The Georgia Bulletin

Fri, Aug 29, 2008


What I Have Seen and Heard - Archbishop Gregory's Weekly Column

Print Issue: December 10, 1970

Cathedral's School Wins Accreditation

Christ the King School recently became the first elementary school of the archdiocese to become accredited by the Southern Association of Colleges and Schools.

Walter B. Matthews, chairman of the Committee on Accreditation of the Georgia Elementary Committee, received the school into the association, at its annual convention at the Marriott Hotel in Atlanta this month.

The Archdiocesan Synod held in 1966 decreed that all elementary schools of the archdiocese become accredited by the Southern Association by 1972.

Christ the King School, although previously accredited by the Georgia Accrediting Commission, is the first school to meet the Synod’s decree, and did so a full year ahead of schedule.

Christ the King School was opened in 1937, and is presently staffed by eight Grey Nuns of the Sacred Heart, and eight lay teachers. This year 445 students are enrolled in grades 1-8. St. Mary Margaret O’Hara, GNSH, is the principal.

The program of accreditation for elementary schools of the archdiocese was inaugurated in 1966 by the Archdiocesan Synod, upon the recommendation of the education sub-committees of the Sisters’ Congress and Lay Congress. It was initiated in 1968 by the Archdiocesan Board of Education, which said that all schools would become affiliated with the association in September of that year.

Affiliation is the first of 10 steps leading to accreditation. Other steps include a self-study by the faculty and parents, an evaluation by a visiting committee chosen by the association, and then a final recommendation by the group’s state committee.

Four more elementary schools are expected to be accredited next fall, and nine others by the end of the 1972 school year. Two schools apparently will be unable to meet the official date, but will continue to be affiliated with the association until they meet all of its requirements. All three of the high schools of the archdiocese have been accredited since they began.

According to Father Daniel J. O’Connor, secretary of education for the archdiocese, accreditation is worth the increased operating costs that it demands.

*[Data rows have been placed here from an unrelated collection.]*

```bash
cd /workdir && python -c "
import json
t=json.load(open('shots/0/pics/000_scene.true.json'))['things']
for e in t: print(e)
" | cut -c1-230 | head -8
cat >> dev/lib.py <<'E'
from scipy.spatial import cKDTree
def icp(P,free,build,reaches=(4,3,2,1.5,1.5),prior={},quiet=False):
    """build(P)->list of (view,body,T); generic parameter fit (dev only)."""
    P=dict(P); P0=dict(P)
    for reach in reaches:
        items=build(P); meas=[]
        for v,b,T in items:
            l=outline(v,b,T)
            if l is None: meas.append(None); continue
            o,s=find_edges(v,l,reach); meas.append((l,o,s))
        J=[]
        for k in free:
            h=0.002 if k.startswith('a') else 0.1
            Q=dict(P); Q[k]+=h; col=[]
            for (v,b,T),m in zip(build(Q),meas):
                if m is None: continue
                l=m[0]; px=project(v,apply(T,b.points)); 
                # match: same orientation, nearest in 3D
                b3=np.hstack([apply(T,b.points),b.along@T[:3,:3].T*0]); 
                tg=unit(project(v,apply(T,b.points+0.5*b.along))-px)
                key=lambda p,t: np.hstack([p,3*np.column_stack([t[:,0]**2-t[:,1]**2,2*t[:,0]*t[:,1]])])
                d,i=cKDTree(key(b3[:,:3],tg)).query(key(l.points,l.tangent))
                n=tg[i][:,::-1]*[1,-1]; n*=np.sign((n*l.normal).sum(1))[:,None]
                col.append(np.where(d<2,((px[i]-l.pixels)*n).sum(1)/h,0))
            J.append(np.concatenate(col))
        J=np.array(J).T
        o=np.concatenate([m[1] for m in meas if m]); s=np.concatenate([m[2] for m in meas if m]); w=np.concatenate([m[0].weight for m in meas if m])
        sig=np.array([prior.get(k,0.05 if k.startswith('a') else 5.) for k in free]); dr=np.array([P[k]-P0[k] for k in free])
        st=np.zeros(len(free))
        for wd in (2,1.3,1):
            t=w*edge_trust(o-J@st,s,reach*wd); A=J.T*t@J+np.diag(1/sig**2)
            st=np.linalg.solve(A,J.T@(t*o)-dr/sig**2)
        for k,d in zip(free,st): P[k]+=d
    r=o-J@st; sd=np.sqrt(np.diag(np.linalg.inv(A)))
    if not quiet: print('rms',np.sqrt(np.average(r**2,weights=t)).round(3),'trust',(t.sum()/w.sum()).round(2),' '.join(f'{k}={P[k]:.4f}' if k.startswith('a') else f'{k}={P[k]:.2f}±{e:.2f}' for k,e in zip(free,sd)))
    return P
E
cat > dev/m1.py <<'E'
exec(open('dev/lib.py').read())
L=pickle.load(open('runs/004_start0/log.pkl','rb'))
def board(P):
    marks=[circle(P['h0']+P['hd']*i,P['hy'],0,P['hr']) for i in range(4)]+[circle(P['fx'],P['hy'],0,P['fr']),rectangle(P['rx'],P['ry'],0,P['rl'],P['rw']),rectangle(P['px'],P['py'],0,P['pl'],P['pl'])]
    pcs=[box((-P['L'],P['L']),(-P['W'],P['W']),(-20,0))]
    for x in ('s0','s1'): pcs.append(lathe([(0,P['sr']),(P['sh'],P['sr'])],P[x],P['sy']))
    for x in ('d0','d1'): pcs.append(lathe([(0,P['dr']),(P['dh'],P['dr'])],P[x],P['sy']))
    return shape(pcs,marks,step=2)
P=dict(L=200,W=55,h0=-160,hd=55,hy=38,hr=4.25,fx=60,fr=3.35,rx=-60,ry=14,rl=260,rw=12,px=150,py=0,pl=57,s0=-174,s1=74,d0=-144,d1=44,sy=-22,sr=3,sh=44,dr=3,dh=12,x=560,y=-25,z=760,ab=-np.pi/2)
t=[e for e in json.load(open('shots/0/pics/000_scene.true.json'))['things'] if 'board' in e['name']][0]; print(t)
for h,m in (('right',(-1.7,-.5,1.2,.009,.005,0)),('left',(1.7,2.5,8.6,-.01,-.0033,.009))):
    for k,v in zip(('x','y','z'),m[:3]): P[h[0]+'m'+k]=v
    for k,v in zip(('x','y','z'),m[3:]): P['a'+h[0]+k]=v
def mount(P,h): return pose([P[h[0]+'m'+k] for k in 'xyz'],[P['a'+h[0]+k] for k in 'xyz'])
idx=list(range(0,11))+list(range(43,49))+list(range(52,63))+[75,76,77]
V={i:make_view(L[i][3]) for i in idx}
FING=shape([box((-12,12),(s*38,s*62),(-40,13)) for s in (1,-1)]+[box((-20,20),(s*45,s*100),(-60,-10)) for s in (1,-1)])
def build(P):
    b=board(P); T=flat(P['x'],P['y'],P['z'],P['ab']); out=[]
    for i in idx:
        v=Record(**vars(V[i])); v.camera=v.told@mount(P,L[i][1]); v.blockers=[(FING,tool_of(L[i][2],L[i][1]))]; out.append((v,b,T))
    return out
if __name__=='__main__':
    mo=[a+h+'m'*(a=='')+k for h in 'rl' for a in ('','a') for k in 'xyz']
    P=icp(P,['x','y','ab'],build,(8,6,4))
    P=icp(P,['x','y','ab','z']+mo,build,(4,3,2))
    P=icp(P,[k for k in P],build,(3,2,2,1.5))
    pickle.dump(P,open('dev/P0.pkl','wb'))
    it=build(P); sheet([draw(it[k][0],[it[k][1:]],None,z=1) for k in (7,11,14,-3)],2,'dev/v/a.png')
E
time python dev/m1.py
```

He commented: “Accreditation is necessary to insure the quality of education in our schools. Cutting class size, hiring more highly qualified teachers, increasing library and audio-visual budgets, paying higher salaries and offering our faculties and staff necessary fringe benefits are bound to increase costs. But accreditation gives our parents the assurance that we are meeting professional standards drawn up by an independent educational association. Even by becoming affiliated we saw a dramatic increase in the quality of our schools’ academic programs over the past three years. I don’t believe that our parents would except anything less today. I don’t think they should.”

Msgr. John Stapleton is rector of the Cathedral and Mrs. Wilson Mitcham is chairman of the Board of Education.